Rocío era una chica agraciada de trece años, tez blanca y curtida por el sol. Sus largos y negros cabellos solía llevarlos recogidos en dos cuidadas y voluminosas coletas; sobre su pequeña y estrecha frente, destacaba el corte recto de un tupido flequillo; sus grandes, verdes y vivaces ojos, estaban circundados por unas largas pestañas; sobre su pequeña, redondeada y recta nariz así como en sus pómulos, estaban esparcidas unas diminutas y graciosas pecas. Tanto en sus encarnadas mejillas como en las comisuras de los labios, era visible alguna que otra desagradable espinilla. Rocío era alta, y delgada como una «tarma». Sobre sus extenuados y largos brazos se podían observar restos de calcomanías, que habían comenzado a degradarse por el efecto del transcurso del tiempo y las continuas zambullidas acuáticas; sobre su muñeca derecha, portaba una colorida pulsera cuadrada, que ella misma había confeccionado con unas finas, redondas y huecas tiras de plástico. Rocío era también una chica risueña, amable y de buen trato, aunque a veces se mostraba obstinada. El resto de la cuadrilla, además de verla como una buena amiga, generosa y cariñosa, veían en ella los signos que evidenciaban la transformación física por la que estaba atravesando.

   Una vez que llegaron a la zona de baños, después de poner las toallas tendidas al sol sobre la fina hierba y colgar de las ramas el sustento, salieron corriendo y gritando «¡Al agua patooooooos!», todos, excepto Antonio, que se encaminó hasta el islote para recoger su peculiar flotador, una negra y grande cámara de rueda trasera de tractor. Esta hacía las veces de barca para surcar e investigar todos los remansos y recovecos por los que discurrían las tranquilas aguas cuando estaba solo, y como lanzadera y lugar de juegos cuando la pandilla se juntaba por las tardes. Desde ella, los mayores, se lanzaban al agua de cabeza y, después de nadar y chapotear unos metros, regresaban para continuar jugando. —Era entonces cuando el río se llenaba de vida, personas, carreras, risas, llantos y gritos—. El juego consistía en que, para volver a lanzarse, tenían que acceder buceando y resurgir a través del hueco interior mientras que los demás permanecían aferrados unos a otros esperando a que les tocase el turno. La animación estaba asegurada, ya que no todas las veces lograban mantenerse en pie sobre la improvisada isla flotante. Era entonces cuando competían por ver quien conseguía subir el primero, poniendo así en juego su astucia y destreza. Mientras tanto, los pequeños se divertían haciendo carreras para ver quién llegaba antes a la represa embutidos en sus flotadores, unos con forma de patos y brazaletes fluorescentes los otros.

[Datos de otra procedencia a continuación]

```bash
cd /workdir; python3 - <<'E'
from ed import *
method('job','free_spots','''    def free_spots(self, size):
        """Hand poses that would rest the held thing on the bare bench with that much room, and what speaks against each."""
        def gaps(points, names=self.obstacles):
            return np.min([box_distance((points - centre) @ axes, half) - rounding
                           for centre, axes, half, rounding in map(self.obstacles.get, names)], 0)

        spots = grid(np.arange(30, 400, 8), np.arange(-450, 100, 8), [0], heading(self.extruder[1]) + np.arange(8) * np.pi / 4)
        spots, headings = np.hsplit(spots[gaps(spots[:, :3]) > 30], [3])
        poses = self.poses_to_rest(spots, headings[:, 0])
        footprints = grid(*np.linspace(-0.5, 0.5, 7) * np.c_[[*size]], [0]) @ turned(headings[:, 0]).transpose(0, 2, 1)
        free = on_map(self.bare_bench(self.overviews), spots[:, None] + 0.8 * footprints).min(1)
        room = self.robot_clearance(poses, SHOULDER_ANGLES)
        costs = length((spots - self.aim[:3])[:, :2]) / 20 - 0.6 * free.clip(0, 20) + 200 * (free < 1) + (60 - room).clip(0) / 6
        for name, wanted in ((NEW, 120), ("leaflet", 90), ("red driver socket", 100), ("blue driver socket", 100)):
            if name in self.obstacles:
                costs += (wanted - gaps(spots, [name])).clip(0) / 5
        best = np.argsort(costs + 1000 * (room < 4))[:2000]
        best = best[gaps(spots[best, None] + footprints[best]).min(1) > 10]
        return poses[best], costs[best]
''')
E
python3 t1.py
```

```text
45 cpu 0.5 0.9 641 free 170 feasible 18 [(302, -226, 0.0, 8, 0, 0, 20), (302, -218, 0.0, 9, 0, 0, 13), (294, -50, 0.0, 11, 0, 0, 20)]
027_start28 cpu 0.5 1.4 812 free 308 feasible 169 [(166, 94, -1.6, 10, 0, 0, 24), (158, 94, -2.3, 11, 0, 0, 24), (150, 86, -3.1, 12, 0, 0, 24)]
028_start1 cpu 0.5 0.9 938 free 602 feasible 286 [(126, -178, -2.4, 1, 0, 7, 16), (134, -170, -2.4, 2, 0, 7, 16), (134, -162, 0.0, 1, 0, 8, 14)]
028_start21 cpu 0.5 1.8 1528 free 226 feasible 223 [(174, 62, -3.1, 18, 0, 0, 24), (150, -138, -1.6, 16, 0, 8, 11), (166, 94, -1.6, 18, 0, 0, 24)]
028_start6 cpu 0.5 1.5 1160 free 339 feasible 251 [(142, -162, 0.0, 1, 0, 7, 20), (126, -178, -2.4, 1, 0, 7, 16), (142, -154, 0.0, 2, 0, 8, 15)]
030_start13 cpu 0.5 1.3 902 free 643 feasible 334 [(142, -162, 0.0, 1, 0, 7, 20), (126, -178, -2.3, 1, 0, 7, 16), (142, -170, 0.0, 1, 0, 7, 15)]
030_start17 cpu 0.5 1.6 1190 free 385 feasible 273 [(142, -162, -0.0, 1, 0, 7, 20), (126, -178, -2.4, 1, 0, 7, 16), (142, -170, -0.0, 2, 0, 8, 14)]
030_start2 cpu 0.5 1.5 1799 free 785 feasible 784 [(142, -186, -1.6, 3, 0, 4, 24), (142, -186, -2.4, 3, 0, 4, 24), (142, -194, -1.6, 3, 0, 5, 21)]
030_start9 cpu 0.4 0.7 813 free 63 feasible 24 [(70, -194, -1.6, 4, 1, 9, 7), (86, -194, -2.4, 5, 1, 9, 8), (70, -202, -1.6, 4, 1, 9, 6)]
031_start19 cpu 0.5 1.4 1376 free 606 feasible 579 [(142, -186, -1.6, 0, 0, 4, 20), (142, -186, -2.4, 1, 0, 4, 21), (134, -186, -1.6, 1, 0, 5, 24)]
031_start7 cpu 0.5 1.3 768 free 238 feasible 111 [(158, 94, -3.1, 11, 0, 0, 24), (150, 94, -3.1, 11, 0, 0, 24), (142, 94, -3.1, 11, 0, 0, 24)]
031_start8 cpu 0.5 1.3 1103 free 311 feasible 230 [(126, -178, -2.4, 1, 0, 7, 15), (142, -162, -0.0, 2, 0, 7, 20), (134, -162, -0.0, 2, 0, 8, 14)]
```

   Después de un par de horas de incesante y agotador entretenimiento, a eso de las siete, llegó la hora de reponer fuerzas con los grandes y deliciosos bocadillos de jamón y queso unos, y de sabrosa tortilla de patatas otros, y el resto: de chorizo, mortadela con aceitunas, chóped o jamón de York. Estos fueron engullidos, en un par de minutos, sin miramiento alguno: provocado por el voraz apetito que causan y requieren, tras el desgaste energético, los juegos acuáticos.

   Agotadas las viandas, después de relajarse un poco y recoger todos los accesorios, retornaron a sus respectivas casas por el largo, polvoriento y frecuentado camino.
   Como cada tarde, al regresar de la ciudad, José cumplía a rajatabla con el protocolo y el ritual cotidiano.
  Manuela esperaba junto a la orilla con una toalla en la mano para entregársela en cuando este saliese del agua.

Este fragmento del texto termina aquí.